Posted: 28.06.2006, 11:47
Hello Fridger
Have you ever thought about the pubblication of these intersting articles as Wikimedia/Wikipedia/Wikibook contents?

Perhaps it would help in reducing "noise", it is possible to discuss about the articles, and would have a better visibility than purgatory. Perhaps a wiki hosted in shatters.net or in celestial matters instead that in wikibooks should be an effective soution.

Kind regards

Posted: 28.06.2006, 12:26
Paolo wrote:Hello Fridger
Have you ever thought about the pubblication of these intersting articles as Wikimedia/Wikipedia/Wikibook contents?

Perhaps it would help in reducing "noise", it is possible to discuss about the articles, and would have a better visibility than purgatory. Perhaps a wiki hosted in shatters.net or in celestial matters instead that in wikibooks should be an effective soution.

Kind regards

Paulo,

thanks for the proposal. Indeed, after opening of CelestialMatters, there will be a much more adequate environment for such things that what is available to me here in Purgatory . In the P&A board of shatters.net, there was obviously (and unfortunately) more interest for "lighter diet" ...

Cheers,
Fridger

Um...Ok

Posted: 28.06.2006, 13:37
Ok... so, what if what we're observing is really a change in the shape of the Local group or a gravitational bubble of sorts (possibly the expansion or c ontraction of the Solar Wind.. like a lens)? How do we KNOW that we're seeing the motion of these galaxies if the light is "billions of years" old? How do we know it hasn't already begun to contract 2.5 billions of years ago? How do we know that the Milky way didn't shink and cause a wierd lighting effect? I'm not saying we shouldn't measure.. just wondering if crazy things like this aren't being taken into account. If there's a supermassive black hole at the center of our galaxy... how does that affect our visual perspective? I know, i'm crazy.. but, when i read what scientists have to say, i usually, think they consider what the others say... Or what has been observered or what is in current theory. I like the explanation but, is it really like a balloon? Is this what we've observed? Or is our observation tainted by the methodology?
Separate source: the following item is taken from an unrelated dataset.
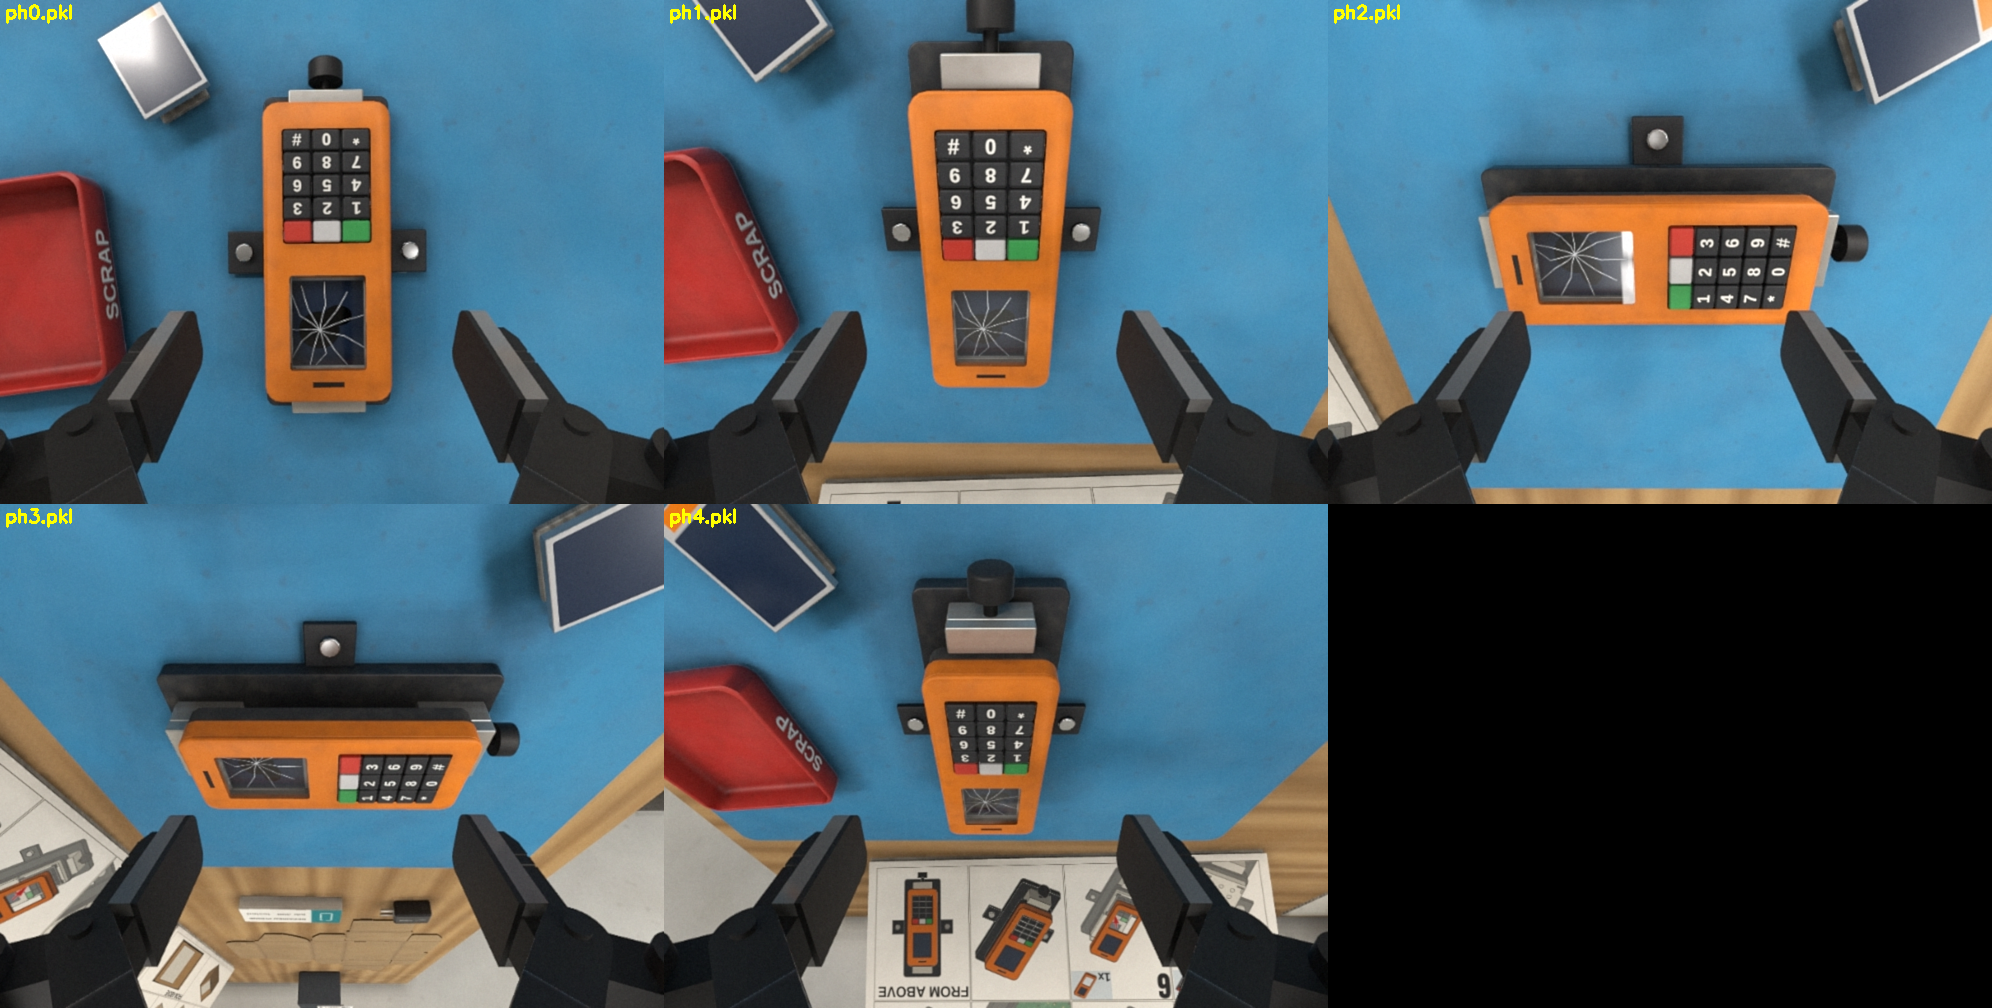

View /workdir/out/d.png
One observataion point per study? (I don't count the Earth studies, so much as, well, the earth is in the way.) Am i a whacko? are these questions dismissable?

Re: Um...Ok

Posted: 28.06.2006, 18:41
Startyger wrote:Ok... so, what if what we're observing is really a change in the shape of the Local group or a gravitational bubble of sorts (possibly the expansion or c ontraction of the Solar Wind.. like a lens)? How do we KNOW that we're seeing the motion of these galaxies if the light is "billions of years" old? How do we know it hasn't already begun to contract 2.5 billions of years ago? How do we know that the Milky way didn't shink and cause a wierd lighting effect? I'm not saying we shouldn't measure.. just wondering if crazy things like this aren't being taken into account. If there's a supermassive black hole at the center of our galaxy... how does that affect our visual perspective? I know, i'm crazy.. but, when i read what scientists have to say, i usually, think they consider what the others say... Or what has been observered or what is in current theory. I like the explanation but, is it really like a balloon? Is this what we've observed? Or is our observation tainted by the methodology? One observataion point per study? (I don't count the Earth studies, so much as, well, the earth is in the way.) Am i a whacko? are these questions dismissable?

You are asking far too many questions at once (13! ), which makes me doubt whether you are really interested in their answer...

The whole art in science is to reorder and simplify the large amount of questions we ALL have to Nature into a systematic tree such as to ask the less important ones at a later stage of understanding.

Of course the universe is not really like a balloon, yet the simple balloon model illustrates what expansion is all about: it's NOT that individual galaxies a flying apart from each other in space, but rather it's the expanding geometry of space (like in an expanding balloon with galaxies distributed over its surface) that effectively leads to an increased physical separation with time. As I pointed out in other (explanatory) posts, the universe may well have a much more complex topology than that of an expanding sphere.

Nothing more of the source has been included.